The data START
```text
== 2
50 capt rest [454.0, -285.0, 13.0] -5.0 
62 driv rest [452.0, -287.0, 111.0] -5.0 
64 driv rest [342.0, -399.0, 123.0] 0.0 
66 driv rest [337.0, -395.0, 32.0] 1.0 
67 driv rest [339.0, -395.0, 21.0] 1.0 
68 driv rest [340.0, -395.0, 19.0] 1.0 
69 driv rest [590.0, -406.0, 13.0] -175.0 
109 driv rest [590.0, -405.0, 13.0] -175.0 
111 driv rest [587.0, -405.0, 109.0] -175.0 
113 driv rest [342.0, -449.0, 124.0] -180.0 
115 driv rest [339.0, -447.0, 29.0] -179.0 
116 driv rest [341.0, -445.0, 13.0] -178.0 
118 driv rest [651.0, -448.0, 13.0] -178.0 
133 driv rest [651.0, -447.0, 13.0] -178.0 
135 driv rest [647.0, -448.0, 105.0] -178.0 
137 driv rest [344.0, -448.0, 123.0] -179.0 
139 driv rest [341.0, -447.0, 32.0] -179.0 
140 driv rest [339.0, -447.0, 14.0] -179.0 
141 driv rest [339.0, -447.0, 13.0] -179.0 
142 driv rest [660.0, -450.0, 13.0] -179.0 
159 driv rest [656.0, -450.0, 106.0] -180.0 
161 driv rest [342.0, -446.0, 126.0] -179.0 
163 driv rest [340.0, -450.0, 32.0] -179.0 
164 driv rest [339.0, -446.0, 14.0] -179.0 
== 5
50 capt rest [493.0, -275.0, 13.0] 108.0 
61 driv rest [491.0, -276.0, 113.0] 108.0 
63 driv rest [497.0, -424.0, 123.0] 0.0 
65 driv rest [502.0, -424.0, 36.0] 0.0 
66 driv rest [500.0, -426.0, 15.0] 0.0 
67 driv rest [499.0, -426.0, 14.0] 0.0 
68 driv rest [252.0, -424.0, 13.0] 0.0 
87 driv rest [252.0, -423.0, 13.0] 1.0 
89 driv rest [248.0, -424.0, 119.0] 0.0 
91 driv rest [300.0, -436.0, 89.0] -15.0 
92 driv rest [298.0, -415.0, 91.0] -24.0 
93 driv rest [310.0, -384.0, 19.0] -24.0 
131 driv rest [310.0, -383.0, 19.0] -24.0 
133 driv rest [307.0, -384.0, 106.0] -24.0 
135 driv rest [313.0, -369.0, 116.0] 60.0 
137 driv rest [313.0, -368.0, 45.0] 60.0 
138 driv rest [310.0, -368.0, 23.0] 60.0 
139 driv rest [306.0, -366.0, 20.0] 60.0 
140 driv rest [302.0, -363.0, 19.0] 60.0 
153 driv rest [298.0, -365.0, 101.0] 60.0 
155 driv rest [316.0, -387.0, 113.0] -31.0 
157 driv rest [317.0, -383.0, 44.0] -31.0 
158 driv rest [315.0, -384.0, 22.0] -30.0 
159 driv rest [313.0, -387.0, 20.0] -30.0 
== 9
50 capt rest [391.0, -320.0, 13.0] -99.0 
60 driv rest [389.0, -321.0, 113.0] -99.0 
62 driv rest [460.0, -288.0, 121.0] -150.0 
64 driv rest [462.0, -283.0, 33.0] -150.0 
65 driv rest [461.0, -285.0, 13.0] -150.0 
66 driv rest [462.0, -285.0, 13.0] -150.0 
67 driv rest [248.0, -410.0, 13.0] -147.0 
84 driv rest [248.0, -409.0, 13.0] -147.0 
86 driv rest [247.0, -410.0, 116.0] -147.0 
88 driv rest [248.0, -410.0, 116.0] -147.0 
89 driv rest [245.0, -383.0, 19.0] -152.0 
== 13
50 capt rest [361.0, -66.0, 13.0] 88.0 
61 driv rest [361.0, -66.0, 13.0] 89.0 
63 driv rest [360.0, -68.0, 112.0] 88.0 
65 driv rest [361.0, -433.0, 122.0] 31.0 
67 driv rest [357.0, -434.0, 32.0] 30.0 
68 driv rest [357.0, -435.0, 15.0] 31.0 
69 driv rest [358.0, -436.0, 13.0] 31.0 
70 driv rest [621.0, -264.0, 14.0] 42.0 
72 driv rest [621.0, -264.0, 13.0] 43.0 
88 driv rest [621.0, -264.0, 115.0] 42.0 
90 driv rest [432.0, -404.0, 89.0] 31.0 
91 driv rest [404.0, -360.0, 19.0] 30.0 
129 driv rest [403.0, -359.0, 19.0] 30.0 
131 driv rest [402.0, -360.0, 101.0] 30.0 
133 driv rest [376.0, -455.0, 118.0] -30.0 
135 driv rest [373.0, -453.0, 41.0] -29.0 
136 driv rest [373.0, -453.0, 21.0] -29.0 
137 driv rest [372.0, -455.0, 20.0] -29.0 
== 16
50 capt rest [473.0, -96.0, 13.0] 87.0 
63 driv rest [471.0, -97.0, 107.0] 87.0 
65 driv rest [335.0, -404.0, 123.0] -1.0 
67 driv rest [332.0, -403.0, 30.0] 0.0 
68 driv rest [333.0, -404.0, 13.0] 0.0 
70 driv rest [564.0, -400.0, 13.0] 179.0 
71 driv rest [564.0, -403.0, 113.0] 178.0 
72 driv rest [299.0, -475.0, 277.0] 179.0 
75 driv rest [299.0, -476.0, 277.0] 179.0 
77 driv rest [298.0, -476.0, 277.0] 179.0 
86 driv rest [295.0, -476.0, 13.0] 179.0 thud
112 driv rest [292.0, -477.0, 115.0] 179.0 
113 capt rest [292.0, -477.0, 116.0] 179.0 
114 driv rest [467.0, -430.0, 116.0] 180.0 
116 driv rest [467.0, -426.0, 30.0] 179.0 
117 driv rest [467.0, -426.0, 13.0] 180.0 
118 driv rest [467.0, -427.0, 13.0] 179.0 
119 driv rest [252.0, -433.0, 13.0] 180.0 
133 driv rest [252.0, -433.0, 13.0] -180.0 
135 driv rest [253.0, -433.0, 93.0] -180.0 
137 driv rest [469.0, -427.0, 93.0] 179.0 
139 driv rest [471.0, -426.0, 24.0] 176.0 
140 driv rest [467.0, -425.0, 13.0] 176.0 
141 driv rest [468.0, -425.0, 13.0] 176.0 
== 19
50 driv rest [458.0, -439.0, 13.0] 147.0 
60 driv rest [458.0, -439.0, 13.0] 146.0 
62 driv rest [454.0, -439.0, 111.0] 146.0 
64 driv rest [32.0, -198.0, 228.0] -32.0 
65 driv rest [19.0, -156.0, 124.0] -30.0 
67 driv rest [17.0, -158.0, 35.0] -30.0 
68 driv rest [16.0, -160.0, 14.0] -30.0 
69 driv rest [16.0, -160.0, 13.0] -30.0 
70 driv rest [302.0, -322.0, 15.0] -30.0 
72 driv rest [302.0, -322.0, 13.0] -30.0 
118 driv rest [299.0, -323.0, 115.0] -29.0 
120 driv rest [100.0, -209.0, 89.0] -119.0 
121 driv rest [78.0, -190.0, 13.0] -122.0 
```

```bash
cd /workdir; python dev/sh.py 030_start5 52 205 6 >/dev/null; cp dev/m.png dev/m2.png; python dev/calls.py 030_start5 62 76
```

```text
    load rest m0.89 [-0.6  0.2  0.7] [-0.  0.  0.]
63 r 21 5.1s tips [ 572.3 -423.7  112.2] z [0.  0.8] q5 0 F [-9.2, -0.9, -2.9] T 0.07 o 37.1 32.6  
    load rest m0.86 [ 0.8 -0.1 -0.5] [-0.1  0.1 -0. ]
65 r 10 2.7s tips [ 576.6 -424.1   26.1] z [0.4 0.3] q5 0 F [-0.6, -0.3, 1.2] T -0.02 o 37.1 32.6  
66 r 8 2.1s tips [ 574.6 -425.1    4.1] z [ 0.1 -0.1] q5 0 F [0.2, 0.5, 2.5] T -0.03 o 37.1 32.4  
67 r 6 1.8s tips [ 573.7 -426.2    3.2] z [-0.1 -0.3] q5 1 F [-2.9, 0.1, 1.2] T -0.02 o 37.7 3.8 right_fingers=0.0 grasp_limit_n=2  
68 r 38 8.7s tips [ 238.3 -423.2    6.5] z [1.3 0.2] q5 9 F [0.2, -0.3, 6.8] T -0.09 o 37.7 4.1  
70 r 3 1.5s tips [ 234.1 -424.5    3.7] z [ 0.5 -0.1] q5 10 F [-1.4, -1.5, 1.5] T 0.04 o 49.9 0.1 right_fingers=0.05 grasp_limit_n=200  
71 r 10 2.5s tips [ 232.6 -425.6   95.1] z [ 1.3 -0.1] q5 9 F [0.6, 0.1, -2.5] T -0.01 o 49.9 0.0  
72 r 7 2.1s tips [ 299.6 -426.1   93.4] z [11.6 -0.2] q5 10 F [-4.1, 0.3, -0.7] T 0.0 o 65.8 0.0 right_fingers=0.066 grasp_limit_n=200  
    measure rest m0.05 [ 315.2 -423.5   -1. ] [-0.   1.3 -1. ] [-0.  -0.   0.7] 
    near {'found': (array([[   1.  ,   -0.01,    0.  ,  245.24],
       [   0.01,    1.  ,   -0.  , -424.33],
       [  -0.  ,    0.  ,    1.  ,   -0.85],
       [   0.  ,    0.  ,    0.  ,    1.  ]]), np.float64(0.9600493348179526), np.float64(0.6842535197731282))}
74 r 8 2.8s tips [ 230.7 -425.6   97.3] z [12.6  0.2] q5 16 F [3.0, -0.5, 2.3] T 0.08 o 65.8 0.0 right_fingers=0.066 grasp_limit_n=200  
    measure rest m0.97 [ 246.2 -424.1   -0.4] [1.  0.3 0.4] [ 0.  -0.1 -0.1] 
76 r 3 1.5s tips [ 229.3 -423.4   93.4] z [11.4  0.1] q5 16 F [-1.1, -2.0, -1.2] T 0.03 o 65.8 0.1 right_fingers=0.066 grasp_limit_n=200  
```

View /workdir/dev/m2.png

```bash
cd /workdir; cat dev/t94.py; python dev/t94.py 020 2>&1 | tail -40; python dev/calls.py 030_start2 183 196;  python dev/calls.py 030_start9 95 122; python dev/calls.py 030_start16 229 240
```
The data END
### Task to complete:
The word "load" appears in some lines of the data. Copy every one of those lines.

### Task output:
    load rest m0.89 [-0.6  0.2  0.7] [-0.  0.  0.]
    load rest m0.86 [ 0.8 -0.1 -0.5] [-0.1  0.1 -0. ]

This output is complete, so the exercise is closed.